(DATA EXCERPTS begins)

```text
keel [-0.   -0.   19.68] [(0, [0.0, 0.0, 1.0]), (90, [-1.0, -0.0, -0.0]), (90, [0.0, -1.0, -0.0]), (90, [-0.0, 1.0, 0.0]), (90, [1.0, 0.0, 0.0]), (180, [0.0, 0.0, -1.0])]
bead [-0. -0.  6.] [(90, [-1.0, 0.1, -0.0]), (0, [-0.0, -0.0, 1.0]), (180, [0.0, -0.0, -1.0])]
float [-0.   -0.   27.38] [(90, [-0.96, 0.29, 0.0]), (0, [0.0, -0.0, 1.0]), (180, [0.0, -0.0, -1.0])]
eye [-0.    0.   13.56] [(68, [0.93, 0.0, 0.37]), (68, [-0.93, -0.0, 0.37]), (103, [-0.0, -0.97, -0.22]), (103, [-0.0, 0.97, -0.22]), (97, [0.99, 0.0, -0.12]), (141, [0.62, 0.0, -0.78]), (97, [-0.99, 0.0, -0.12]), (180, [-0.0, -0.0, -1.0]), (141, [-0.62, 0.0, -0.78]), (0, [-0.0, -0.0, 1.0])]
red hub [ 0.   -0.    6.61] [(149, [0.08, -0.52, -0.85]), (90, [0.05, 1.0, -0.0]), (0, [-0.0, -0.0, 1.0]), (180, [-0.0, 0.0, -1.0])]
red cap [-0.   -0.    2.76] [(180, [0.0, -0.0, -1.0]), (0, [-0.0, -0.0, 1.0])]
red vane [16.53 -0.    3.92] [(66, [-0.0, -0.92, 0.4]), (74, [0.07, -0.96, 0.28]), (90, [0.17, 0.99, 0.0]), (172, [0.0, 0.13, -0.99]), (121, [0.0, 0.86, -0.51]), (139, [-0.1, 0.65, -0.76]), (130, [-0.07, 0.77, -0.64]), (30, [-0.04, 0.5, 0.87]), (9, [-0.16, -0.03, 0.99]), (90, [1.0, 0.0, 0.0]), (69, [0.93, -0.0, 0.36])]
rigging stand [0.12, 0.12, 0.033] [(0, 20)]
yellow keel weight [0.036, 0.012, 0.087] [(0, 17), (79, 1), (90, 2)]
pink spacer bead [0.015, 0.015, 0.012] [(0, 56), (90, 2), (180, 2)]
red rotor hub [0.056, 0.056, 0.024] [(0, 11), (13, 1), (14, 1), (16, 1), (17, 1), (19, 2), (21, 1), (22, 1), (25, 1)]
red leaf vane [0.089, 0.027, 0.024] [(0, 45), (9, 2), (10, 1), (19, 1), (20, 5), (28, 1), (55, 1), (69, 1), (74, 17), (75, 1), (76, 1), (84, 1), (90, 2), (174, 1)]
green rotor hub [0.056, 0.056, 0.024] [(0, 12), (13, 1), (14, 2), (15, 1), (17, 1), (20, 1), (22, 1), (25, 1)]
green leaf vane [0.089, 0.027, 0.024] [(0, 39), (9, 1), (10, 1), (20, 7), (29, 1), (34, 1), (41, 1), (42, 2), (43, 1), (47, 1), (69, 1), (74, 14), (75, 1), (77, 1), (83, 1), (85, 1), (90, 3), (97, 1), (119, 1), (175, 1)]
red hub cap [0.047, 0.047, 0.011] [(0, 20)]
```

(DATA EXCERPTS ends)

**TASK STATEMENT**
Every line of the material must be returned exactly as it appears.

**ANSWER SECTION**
```text
keel [-0.   -0.   19.68] [(0, [0.0, 0.0, 1.0]), (90, [-1.0, -0.0, -0.0]), (90, [0.0, -1.0, -0.0]), (90, [-0.0, 1.0, 0.0]), (90, [1.0, 0.0, 0.0]), (180, [0.0, 0.0, -1.0])]
bead [-0. -0.  6.] [(90, [-1.0, 0.1, -0.0]), (0, [-0.0, -0.0, 1.0]), (180, [0.0, -0.0, -1.0])]
float [-0.   -0.   27.38] [(90, [-0.96, 0.29, 0.0]), (0, [0.0, -0.0, 1.0]), (180, [0.0, -0.0, -1.0])]
eye [-0.    0.   13.56] [(68, [0.93, 0.0, 0.37]), (68, [-0.93, -0.0, 0.37]), (103, [-0.0, -0.97, -0.22]), (103, [-0.0, 0.97, -0.22]), (97, [0.99, 0.0, -0.12]), (141, [0.62, 0.0, -0.78]), (97, [-0.99, 0.0, -0.12]), (180, [-0.0, -0.0, -1.0]), (141, [-0.62, 0.0, -0.78]), (0, [-0.0, -0.0, 1.0])]
red hub [ 0.   -0.    6.61] [(149, [0.08, -0.52, -0.85]), (90, [0.05, 1.0, -0.0]), (0, [-0.0, -0.0, 1.0]), (180, [-0.0, 0.0, -1.0])]
red cap [-0.   -0.    2.76] [(180, [0.0, -0.0, -1.0]), (0, [-0.0, -0.0, 1.0])]
red vane [16.53 -0.    3.92] [(66, [-0.0, -0.92, 0.4]), (74, [0.07, -0.96, 0.28]), (90, [0.17, 0.99, 0.0]), (172, [0.0, 0.13, -0.99]), (121, [0.0, 0.86, -0.51]), (139, [-0.1, 0.65, -0.76]), (130, [-0.07, 0.77, -0.64]), (30, [-0.04, 0.5, 0.87]), (9, [-0.16, -0.03, 0.99]), (90, [1.0, 0.0, 0.0]), (69, [0.93, -0.0, 0.36])]
rigging stand [0.12, 0.12, 0.033] [(0, 20)]
yellow keel weight [0.036, 0.012, 0.087] [(0, 17), (79, 1), (90, 2)]
pink spacer bead [0.015, 0.015, 0.012] [(0, 56), (90, 2), (180, 2)]
red rotor hub [0.056, 0.056, 0.024] [(0, 11), (13, 1), (14, 1), (16, 1), (17, 1), (19, 2), (21, 1), (22, 1), (25, 1)]
red leaf vane [0.089, 0.027, 0.024] [(0, 45), (9, 2), (10, 1), (19, 1), (20, 5), (28, 1), (55, 1), (69, 1), (74, 17), (75, 1), (76, 1), (84, 1), (90, 2), (174, 1)]
green rotor hub [0.056, 0.056, 0.024] [(0, 12), (13, 1), (14, 2), (15, 1), (17, 1), (20, 1), (22, 1), (25, 1)]
green leaf vane [0.089, 0.027, 0.024] [(0, 39), (9, 1), (10, 1), (20, 7), (29, 1), (34, 1), (41, 1), (42, 2), (43, 1), (47, 1), (69, 1), (74, 14), (75, 1), (77, 1), (83, 1), (85, 1), (90, 3), (97, 1), (119, 1), (175, 1)]
red hub cap [0.047, 0.047, 0.011] [(0, 20)]
```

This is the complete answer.